Придет время, когда увидят, что эгиптяне тщетно чтили Божественность. Все это праведное поклонение станет бесплодным. Боги оставят землю и вернутся на небо; они покинут Эгипет, и эта страна, родина религии, овдовеет и пребудет в нужде и лишениях. Страну наполнят пришельцы, люди не просто откажутся чтить богов — хуже того, будут приняты так называемые законы, определяющие наказание тем, кто чтит. В то время эта священная земля, страна святилищ и храмов, заполнена будет одними склепами и мертвецами. О Эгипет, Эгипет, от твоей религии останутся лишь небылицы, и даже твои собственные дети не в состоянии будут верить им, ничто не выживет, чтобы рассказать о твоей добродетели, кроме высеченных из камня фигур!

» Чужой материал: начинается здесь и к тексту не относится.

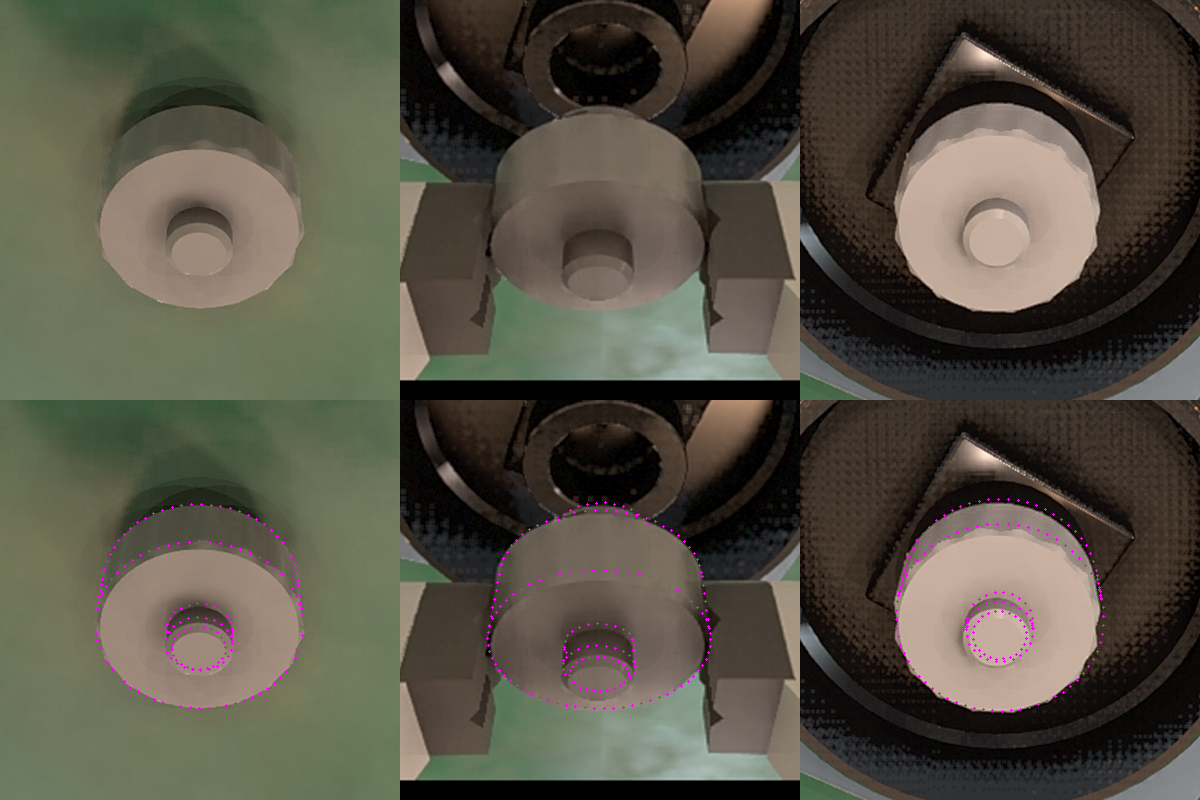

Он читал и плакал. Он понял, как пришла к упадку древняя религия; он знал, какие пришельцы явились вытеснить чужую добродетель. Когда все старые боги, спасаясь, бежали, когда женщины оплакивали смерть Пана. Когда Христос, цвета которого носил Джордано и солдатом которого являлся, изгнал их всех, всех, за исключением Себя и Отца своего, эманации двух этих сущностей, составляющей вместе с ними троицу: этот клубок из трех божеств слишком ревнив, чтобы позволить какие-то еще таинства, кроме своих собственных.
Ты плачешь из-за этого, Асклепий? Но грядет еще худшее…
В те дни люди, наскучив, откажутся от мысли, что мир стоит их уважения и поклонения — это величайшее из всех благ, это Все — прекраснейшее в прошлом и будущем. И мир будет на грани исчезновения; люди начнут относиться к нему, как к бремени, презирать его, сей бесподобный труд Божий, восхитительное сооружение, единое творение, созданное из бесконечного многообразия форм… Тогда тьму предпочтут свету, смерть — жизни, и никто не возведет глаза к небесам… Поэтому боги уйдут, отделясь от людей, — о жалость! — останутся лишь ангелы зла… Тогда земля потеряет свое равновесие, море не будет более носить корабли, и небеса не станут поддерживать звезды… Плоды земные иссякнут, почва станет бесплодной, даже воздух пропитается горечью. Такой будет старость этого мира…
Да! С глазами, полными слез, шмыгая носом, Джордано с трудом разбирал слова сквозь застящую взор соленую влагу. Они не были изгнаны; они ушли по своей собственной воле, отвратившись от тех, кто презрел и возненавидел их знание и их власть, их дары людям теперь стали недоступны.
Но раз они ушли по своей воле, значит, они могут когда-нибудь вернуться; их можно побудить вернуться. Они вернутся!
Вот каким будет возрождение мира: возвращение добра, священное и грозное восстановление всего мира, назначенное в установленное время по воле Божьей.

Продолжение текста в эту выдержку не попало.